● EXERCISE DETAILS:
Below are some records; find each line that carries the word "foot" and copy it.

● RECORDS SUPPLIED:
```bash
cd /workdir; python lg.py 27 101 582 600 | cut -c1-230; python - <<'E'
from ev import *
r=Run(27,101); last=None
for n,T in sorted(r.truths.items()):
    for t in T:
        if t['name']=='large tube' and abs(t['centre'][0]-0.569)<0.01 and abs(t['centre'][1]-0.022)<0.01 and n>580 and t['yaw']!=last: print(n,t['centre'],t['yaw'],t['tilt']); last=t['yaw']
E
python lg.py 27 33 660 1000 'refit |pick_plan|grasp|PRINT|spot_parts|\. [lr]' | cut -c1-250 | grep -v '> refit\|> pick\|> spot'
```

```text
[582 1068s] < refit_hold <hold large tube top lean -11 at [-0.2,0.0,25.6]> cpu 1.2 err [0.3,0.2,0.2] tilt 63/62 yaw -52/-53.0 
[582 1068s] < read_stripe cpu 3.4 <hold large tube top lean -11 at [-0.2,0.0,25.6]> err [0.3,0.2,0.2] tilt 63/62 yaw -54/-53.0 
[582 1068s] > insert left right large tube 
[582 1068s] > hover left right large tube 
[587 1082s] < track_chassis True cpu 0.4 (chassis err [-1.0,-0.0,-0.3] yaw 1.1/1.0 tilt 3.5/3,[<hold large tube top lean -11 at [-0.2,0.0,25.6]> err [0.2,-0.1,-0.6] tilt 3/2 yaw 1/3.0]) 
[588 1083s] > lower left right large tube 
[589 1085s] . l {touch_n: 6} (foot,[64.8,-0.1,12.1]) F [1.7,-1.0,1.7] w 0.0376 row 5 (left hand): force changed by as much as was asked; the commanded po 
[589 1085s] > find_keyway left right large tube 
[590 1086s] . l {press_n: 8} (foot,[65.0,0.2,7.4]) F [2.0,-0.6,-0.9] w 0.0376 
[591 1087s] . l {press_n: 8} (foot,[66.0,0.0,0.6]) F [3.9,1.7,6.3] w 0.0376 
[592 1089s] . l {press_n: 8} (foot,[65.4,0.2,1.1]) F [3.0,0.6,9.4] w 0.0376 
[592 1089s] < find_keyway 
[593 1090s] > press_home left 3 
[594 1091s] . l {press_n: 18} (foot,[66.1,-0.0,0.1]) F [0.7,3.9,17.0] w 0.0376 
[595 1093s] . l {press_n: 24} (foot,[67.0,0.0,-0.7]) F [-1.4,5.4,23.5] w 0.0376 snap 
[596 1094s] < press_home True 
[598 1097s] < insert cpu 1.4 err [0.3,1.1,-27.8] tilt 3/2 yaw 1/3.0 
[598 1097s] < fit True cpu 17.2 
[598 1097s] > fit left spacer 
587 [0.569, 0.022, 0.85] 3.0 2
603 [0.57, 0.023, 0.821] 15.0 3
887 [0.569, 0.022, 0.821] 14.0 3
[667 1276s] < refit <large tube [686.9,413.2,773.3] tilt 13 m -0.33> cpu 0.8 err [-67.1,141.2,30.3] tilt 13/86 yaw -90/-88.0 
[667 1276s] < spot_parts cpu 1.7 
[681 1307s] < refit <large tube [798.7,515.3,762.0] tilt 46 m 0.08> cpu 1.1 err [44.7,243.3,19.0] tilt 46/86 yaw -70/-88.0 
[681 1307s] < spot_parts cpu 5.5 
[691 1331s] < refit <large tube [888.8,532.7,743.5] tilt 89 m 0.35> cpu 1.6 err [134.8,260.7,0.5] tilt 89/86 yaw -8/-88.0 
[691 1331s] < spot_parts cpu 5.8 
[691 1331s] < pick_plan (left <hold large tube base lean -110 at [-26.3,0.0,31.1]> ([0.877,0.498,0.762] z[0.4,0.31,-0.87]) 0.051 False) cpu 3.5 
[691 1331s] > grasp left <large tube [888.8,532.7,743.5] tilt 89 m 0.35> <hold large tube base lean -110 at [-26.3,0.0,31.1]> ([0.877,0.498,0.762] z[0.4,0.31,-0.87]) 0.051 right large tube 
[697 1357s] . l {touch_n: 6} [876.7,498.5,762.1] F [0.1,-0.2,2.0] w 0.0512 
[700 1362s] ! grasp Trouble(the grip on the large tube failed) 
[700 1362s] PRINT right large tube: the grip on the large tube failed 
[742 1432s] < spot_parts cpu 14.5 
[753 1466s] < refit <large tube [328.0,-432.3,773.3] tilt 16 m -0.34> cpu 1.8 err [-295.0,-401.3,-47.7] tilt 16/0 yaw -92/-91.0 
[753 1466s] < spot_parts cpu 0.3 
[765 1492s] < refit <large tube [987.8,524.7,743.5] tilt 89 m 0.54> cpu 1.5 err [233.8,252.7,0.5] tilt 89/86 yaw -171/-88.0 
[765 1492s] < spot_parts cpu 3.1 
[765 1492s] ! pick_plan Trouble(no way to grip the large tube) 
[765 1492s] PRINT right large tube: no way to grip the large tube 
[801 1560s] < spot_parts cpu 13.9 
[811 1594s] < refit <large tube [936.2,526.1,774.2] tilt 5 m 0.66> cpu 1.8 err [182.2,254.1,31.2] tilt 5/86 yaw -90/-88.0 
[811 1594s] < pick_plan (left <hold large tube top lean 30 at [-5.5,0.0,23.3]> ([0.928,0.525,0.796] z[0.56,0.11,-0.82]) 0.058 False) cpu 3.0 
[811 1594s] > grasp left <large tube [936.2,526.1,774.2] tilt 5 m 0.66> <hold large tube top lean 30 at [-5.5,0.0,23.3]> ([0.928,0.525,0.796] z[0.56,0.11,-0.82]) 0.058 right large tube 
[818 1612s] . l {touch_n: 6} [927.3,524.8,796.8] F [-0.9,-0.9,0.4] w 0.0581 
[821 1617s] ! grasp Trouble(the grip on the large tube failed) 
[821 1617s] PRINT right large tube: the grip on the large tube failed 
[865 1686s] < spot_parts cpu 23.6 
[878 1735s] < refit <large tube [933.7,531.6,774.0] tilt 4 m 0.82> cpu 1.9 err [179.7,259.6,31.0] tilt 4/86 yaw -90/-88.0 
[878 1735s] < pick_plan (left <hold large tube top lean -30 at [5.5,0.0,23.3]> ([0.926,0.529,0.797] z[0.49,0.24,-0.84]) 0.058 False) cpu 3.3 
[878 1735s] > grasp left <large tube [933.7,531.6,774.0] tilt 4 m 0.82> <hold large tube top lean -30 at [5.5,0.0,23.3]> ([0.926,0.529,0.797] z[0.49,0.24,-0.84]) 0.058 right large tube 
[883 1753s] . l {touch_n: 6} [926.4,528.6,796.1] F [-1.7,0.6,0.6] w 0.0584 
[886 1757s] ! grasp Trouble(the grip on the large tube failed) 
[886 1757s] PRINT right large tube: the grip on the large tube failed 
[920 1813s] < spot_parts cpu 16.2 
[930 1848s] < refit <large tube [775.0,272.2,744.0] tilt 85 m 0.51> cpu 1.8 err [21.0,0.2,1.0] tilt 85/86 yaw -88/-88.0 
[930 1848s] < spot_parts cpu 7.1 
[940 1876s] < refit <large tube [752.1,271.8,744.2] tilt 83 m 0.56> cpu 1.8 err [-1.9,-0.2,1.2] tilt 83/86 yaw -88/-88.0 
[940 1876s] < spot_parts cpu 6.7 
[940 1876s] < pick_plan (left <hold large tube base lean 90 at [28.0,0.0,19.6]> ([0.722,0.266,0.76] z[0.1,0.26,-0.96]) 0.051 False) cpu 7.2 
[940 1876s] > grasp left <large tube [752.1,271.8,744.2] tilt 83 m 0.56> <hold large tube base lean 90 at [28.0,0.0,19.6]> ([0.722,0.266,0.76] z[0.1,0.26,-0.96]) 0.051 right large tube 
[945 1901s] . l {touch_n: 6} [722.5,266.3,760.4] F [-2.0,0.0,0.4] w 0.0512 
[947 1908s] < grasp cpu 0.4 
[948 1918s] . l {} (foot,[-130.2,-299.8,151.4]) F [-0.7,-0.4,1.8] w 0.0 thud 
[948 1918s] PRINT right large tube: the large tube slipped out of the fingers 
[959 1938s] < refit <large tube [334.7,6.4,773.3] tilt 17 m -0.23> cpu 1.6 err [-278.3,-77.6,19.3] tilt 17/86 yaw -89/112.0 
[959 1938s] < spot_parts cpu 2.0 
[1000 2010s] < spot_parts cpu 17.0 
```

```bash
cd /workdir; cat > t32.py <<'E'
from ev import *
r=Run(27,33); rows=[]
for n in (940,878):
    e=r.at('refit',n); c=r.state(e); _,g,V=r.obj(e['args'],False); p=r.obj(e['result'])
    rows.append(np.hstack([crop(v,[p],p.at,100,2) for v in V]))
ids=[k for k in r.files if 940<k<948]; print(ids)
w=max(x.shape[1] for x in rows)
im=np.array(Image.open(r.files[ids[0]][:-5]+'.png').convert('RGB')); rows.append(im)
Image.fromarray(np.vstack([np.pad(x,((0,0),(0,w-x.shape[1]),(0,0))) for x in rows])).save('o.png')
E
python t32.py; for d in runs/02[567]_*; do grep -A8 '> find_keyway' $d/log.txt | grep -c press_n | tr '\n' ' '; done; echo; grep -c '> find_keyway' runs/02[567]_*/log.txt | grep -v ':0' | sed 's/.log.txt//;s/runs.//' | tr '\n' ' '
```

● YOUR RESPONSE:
[589 1085s] . l {touch_n: 6} (foot,[64.8,-0.1,12.1]) F [1.7,-1.0,1.7] w 0.0376 row 5 (left hand): force changed by as much as was asked; the commanded po 
[590 1086s] . l {press_n: 8} (foot,[65.0,0.2,7.4]) F [2.0,-0.6,-0.9] w 0.0376 
[591 1087s] . l {press_n: 8} (foot,[66.0,0.0,0.6]) F [3.9,1.7,6.3] w 0.0376 
[592 1089s] . l {press_n: 8} (foot,[65.4,0.2,1.1]) F [3.0,0.6,9.4] w 0.0376 
[594 1091s] . l {press_n: 18} (foot,[66.1,-0.0,0.1]) F [0.7,3.9,17.0] w 0.0376 
[595 1093s] . l {press_n: 24} (foot,[67.0,0.0,-0.7]) F [-1.4,5.4,23.5] w 0.0376 snap 
[948 1918s] . l {} (foot,[-130.2,-299.8,151.4]) F [-0.7,-0.4,1.8] w 0.0 thud 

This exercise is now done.